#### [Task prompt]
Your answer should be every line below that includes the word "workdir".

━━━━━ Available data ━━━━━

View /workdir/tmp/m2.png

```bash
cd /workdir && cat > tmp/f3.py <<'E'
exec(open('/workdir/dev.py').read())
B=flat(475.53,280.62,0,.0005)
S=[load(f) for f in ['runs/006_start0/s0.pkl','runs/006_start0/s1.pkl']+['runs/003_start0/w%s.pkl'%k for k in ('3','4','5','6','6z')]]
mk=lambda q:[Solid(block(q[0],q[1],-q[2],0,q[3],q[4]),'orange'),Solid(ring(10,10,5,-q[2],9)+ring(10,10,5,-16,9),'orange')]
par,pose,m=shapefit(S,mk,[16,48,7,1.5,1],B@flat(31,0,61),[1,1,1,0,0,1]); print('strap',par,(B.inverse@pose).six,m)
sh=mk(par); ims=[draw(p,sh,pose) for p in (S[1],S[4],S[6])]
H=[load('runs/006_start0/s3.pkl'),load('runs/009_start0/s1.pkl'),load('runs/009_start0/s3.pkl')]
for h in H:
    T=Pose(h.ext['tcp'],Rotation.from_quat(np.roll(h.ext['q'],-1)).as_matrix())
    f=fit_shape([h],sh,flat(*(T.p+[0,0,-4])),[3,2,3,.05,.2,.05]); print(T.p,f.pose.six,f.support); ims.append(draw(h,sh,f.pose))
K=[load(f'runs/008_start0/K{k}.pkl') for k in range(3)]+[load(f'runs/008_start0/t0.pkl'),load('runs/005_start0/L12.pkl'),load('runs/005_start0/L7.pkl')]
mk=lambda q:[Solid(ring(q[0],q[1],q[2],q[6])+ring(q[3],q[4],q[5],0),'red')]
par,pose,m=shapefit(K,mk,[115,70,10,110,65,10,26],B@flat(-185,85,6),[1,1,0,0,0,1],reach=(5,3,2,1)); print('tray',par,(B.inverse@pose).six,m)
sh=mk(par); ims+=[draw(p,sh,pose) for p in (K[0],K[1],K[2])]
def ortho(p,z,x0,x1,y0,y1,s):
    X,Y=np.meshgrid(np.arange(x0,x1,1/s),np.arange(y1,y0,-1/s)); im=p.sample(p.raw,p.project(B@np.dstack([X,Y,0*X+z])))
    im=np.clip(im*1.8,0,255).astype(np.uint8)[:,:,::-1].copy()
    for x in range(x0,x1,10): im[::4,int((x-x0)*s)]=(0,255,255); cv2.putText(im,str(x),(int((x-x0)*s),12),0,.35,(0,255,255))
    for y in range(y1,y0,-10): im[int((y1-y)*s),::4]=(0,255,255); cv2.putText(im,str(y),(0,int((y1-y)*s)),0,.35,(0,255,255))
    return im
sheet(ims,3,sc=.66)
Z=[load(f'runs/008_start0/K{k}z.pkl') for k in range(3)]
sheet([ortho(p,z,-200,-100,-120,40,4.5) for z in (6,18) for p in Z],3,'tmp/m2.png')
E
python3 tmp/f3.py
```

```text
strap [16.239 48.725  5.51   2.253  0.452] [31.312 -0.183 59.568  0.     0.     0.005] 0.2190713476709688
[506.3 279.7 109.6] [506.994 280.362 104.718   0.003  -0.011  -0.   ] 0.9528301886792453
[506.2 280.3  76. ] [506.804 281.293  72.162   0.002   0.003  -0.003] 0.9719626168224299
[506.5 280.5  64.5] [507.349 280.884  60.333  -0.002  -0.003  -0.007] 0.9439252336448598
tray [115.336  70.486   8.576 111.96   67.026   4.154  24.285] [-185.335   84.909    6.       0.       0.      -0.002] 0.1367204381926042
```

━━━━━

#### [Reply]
View /workdir/tmp/m2.png
cd /workdir && cat > tmp/f3.py <<'E'
exec(open('/workdir/dev.py').read())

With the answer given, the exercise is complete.